Introducing Jared Gilman and Kara Hayward.
Starring Bruce Willis, Edward Norton, Bill Murray, Frances McDormand, Tilda Swinton, Jason Schwartzman, Harvey Keitel and Bob Balaban. Directed by Wes Anderson.
★★★★
Wes Anderson, God bless him, is a quirky director with a distinct style that puts his stories on a tightrope. His movies can suffer from an overload of whimsy. As long as human emotion can still break through, that's when he succeeds best. I loved The Royal Tenenbaums, partly because the three genius kids still felt the pain of having such an unbearably dysfunctional dad. I felt like The Life Aquatic with Steve Zissou didn't quite work because the quirky overwhelmed the humanity.
Moonrise Kingdom succeeds largely because the emotions are real. Granted, he still has that puppet-show style where most frames are set up like you're in the front row watching something unfold on stage, but the offbeat delivery doesn't hide or blur the humanity. It centers on Sam, a resourceful khaki scout, and Suzy, an angry girl with binoculars. They are 12 years old in 1965, and if Stephen King's taught me anything, it's that being 12 is a magical time, when girls aren't just those creatures with cooties who stand on the other side of class. Sam and Suzy both feel like outcasts and are therefore drawn to each other. They've hatched a plan, you see.
Edward Norton is Scout Master Ward, in charge of his troop and alarmed when he sees Sam has run away. He notifies Captain Sharp (Bruce Willis), the law enforcement in these parts. They come to learn Suzy's gone too and must notify her parents (Bill Murray, Frances McDormand).
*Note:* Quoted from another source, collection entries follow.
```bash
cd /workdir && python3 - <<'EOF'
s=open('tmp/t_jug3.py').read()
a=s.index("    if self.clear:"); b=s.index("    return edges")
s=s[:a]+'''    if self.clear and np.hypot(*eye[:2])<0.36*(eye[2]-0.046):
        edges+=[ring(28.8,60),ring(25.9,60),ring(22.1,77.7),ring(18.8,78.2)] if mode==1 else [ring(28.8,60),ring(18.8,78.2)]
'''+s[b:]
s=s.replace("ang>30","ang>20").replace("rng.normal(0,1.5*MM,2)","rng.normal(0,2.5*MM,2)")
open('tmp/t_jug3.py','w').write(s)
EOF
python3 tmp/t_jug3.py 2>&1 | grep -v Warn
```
We go back and forth watching the adults frantically, fruitlessly try to find the two lovebirds, and we watch Sam and Suzy survive in the wilderness, for Sam has been training for this.
Jared Gilman (Sam) and Kara Hayward (Suzy) have made their film debuts here, and they simply are their characters. The relationship and chemistry between them is sweet, unforced and natural. Even in stylized Anderson-ville, everything works. We want these two crazy kids to be together, even though there's no possible way they can just live in the woods forever. Gilman has this straightforward nerdiness, and Hayward is like a rebellious Emma Watson.
We caught this at the $3 theater, so I imagine it'll be on DVD in a couple months. It's worth hunting down. Wouldn't surprise me if it gets a couple Academy Award nominations when the time comes.